Objectives
- Understand the principles and functionality of standard IP Access Control Lists (ACLs).
- Learn the configuration mechanisms of CHAP authentication and DHCP services on routers.
- Gain familiarity with basic wireless router setup in a simulated home network environment.
Lab Tasks
- Configure a standard IP ACL to filter traffic.
- Implement CHAP authentication between two routers.
- Set up a DHCP server on a router to assign IP addresses dynamically.
- Configure Network Address Translation (NAT) for internal-to-external communication.
- Deploy and verify connectivity in a basic wireless LAN using a simulated wireless router.
Environment
- Hardware: Standard PC.
- Software: Windows OS, Cisco Packet Tracer 7.0.

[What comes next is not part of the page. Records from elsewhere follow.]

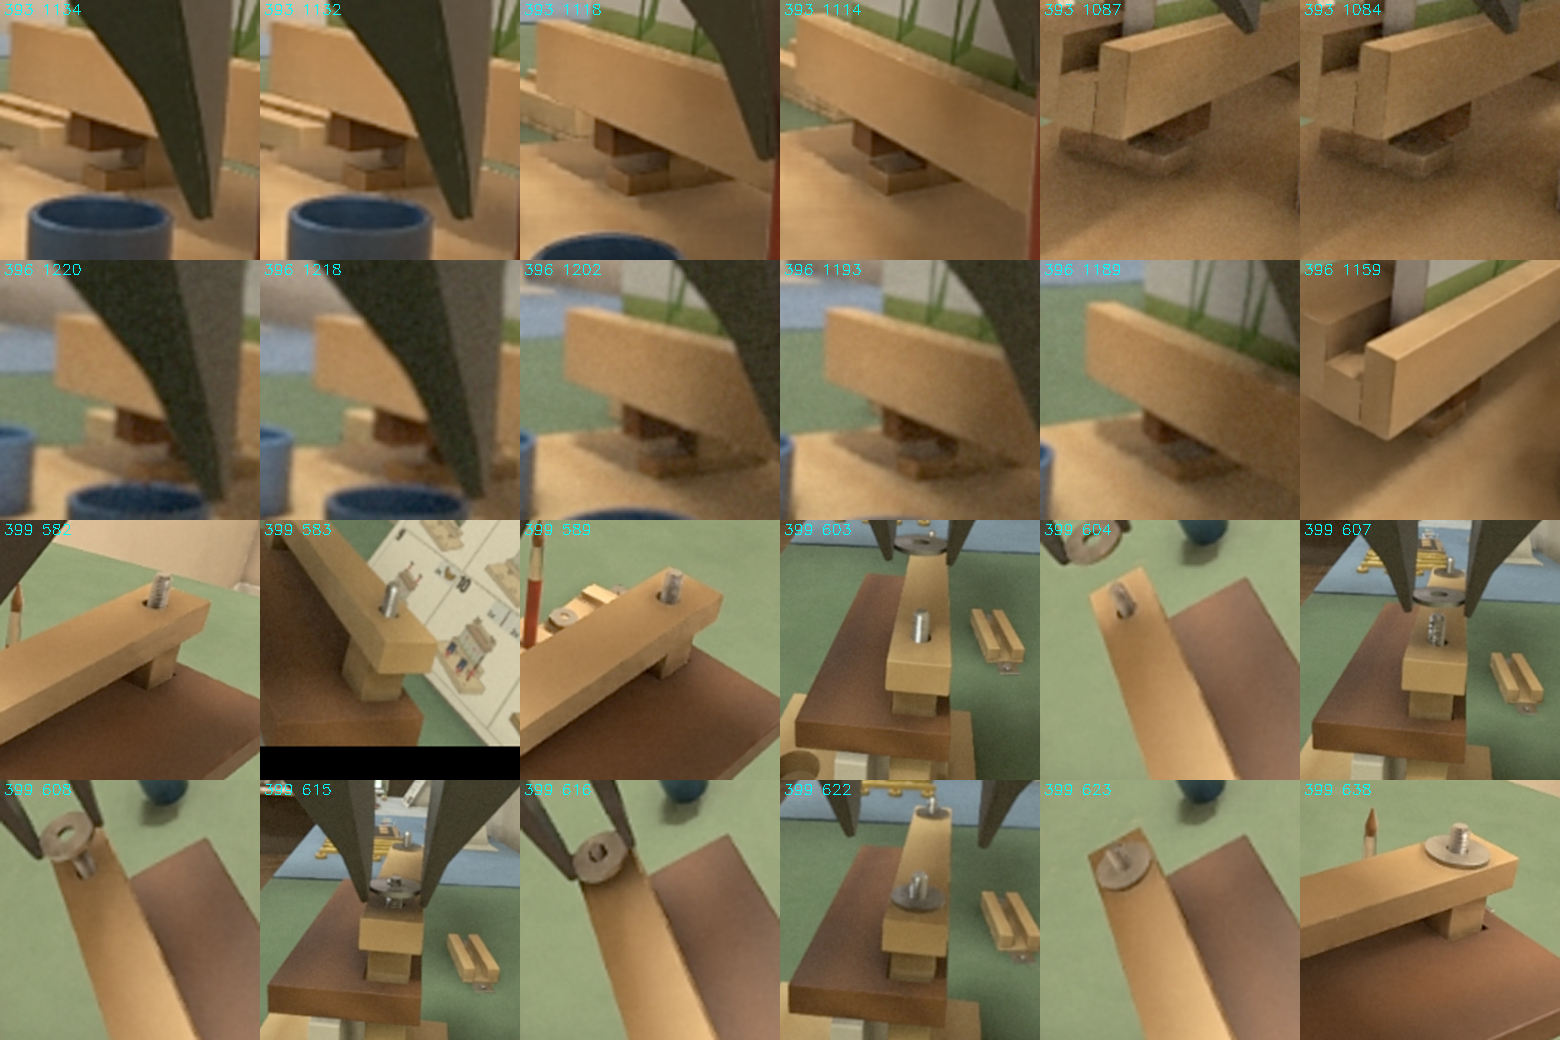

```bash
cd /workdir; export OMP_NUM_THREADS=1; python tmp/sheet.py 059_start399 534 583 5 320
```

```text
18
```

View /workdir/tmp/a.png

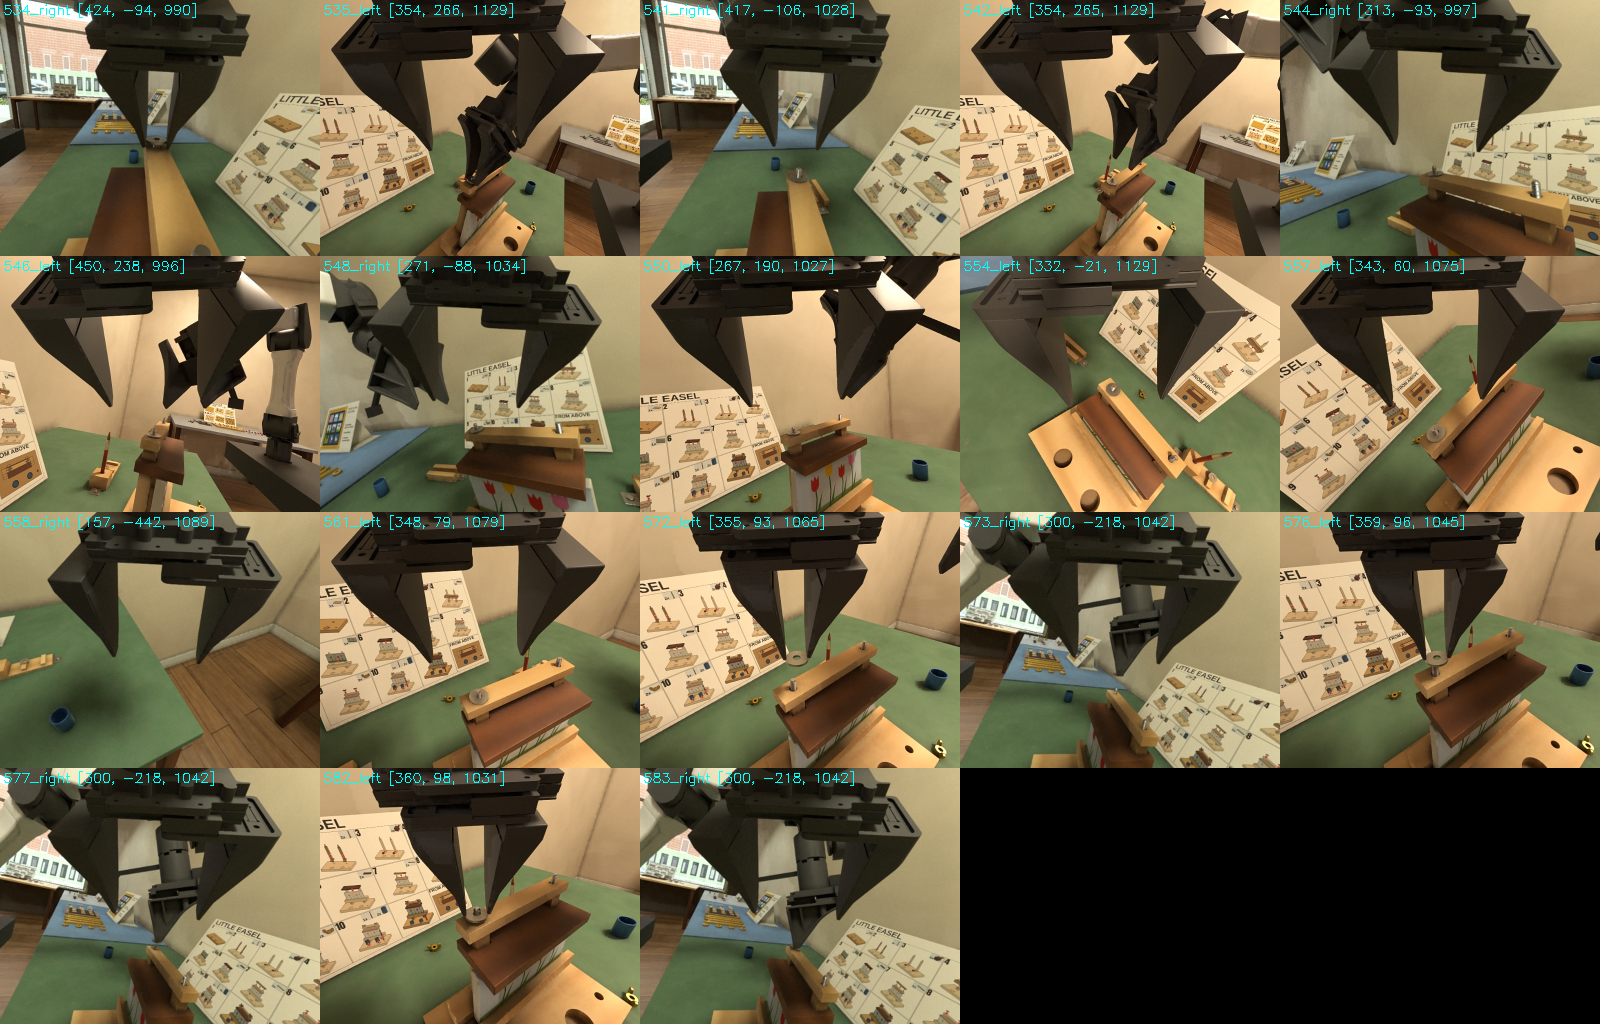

Procedures and Implementation
1. Standard IP Access Control List (ACL)
Three PCs and two routers (Router0 and Router1) are interconnected: PCs connect to their respective routers via crossover cables, and the routers link through a serial DCE cable.
- Assign static IPs to all three PCs.
- Configure basic routing (e.g., static or RIP) on both routers to ensure initial end-to-end reachability.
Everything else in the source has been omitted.